3rdEyeGirl confirmed that HARDROCKLOVER will be on the album – apparently called The Hit & Run Album, after Prince’s  series of pop up live dates – on 6Music this morning. They also confirmed that a re-worked version of 1,000 Hugs & Kisses, an outtake that dates back to the early 90s, and Art Official Age’s This Could Be Us are slated to appear. “This Could Be Us is such a classic tune that’s so beautiful and the lyrics are amazing, the production is phenomenal,” they said.  “But then when you hear this new version on the Hit & Run CD, it is totally different – super cool, really industrial sounding. Joshua [Welton, Prince’s current co-producer] and Prince just totally flipped it and turned it into something completely new.”

We imagine Baltimore will also be included. The song was written and released in response to the police brutality against the black community in the US, particularly the high profile cases of Michael Brown and Freddie Gray, who are name checked in the lyrics.

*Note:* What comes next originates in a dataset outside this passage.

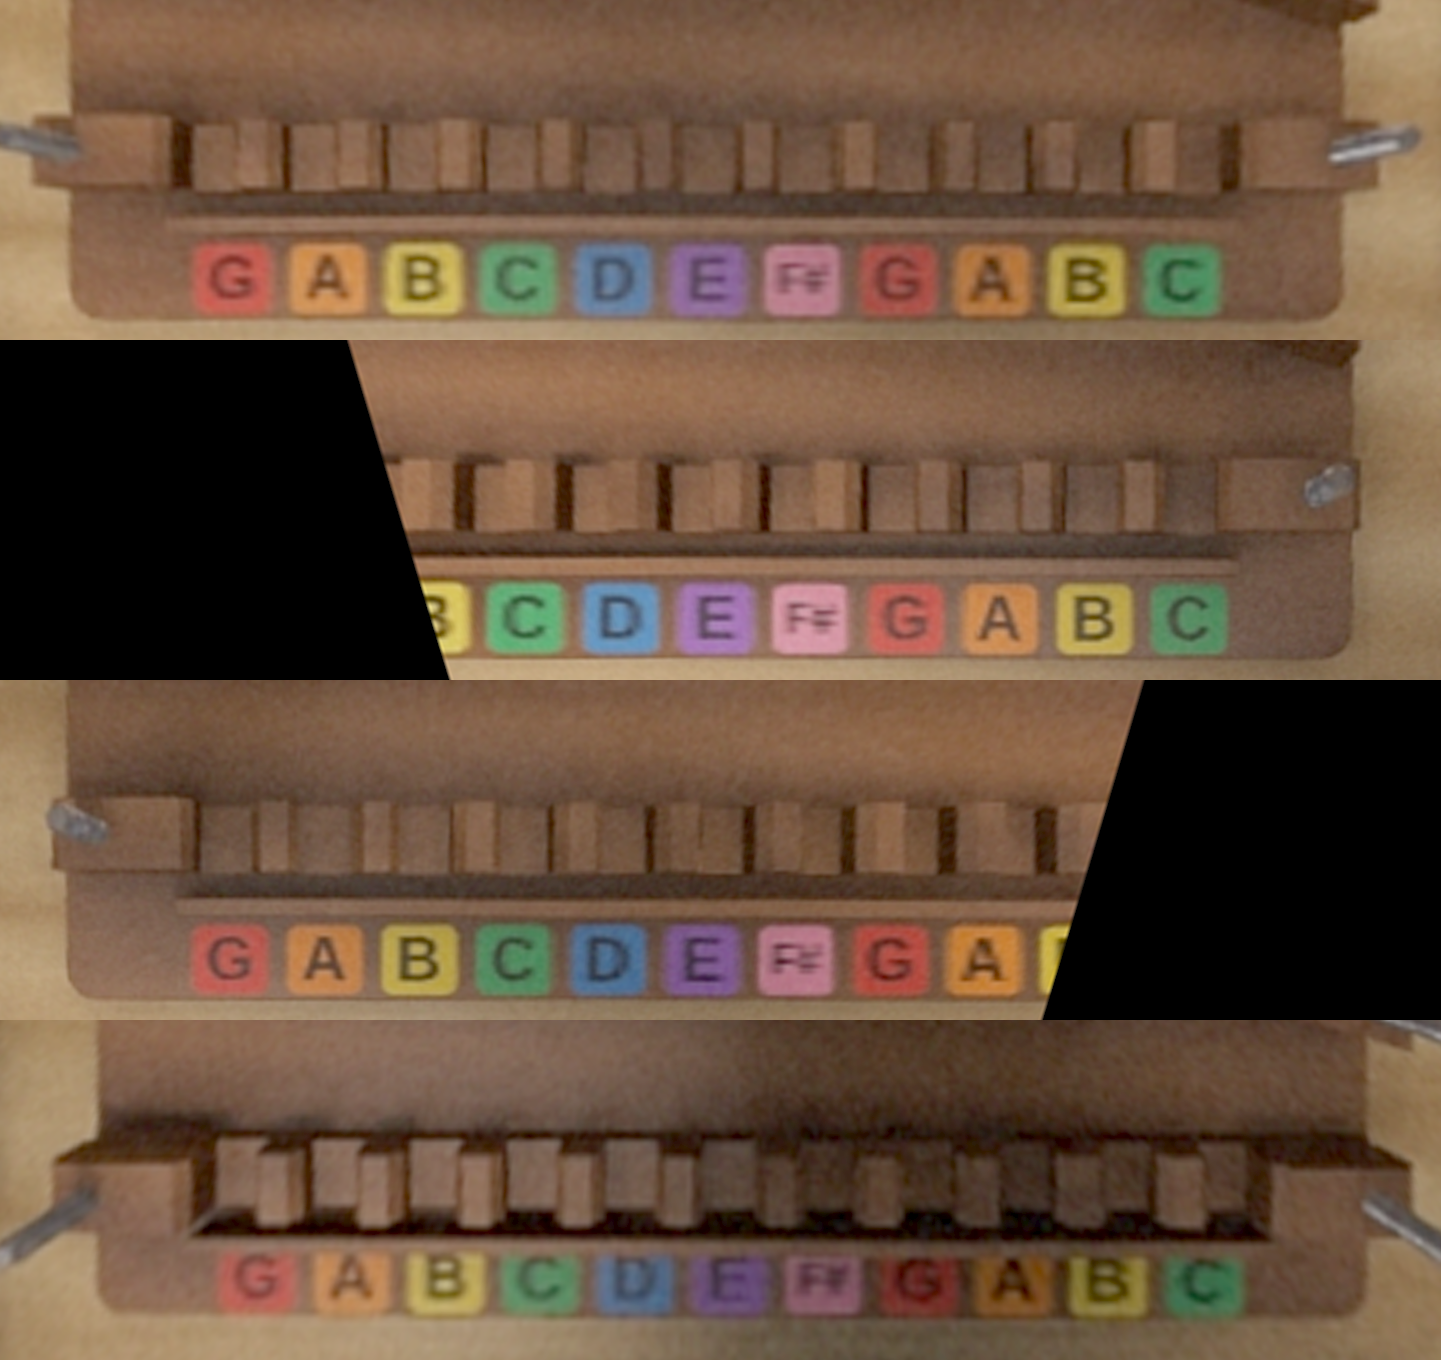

Hearing the song made us wonder what Prince could do with a socially-concious album akin to Marvin Gaye‘s What’s Goin’ On. Despite the heavy subject matter, the song actually has a breezy feel, akin to his earlier hit Take Me With U.

If Baltimore is included, it looks to be in the minority on the album in that field, as the band told Matt Everitt; “It’s weird, there’s a lot of experimental sound. It’s just hit after hit and definitely caters to those fans who just love to hear what Prince has to say, rather than wanting to always hear that classic Purple Rain Prince sound.”

Luckily, we’re in that group. New Prince music is always welcome, and not just because you never know what he is going to do next. Since he left Warner Bros in the mid-1990’s, we’ve been treated to around twenty solo albums, ranging between pop, R&B, funk, rock, classical, acoustic, soul, solo piano, psychedelic, electronica and instrumental jazz.

So, yes, it’s exciting being a Prince fan. But, given that there’s no release date set, we’re going to have to force ourselves not to get excited until we’re holding it in our hands!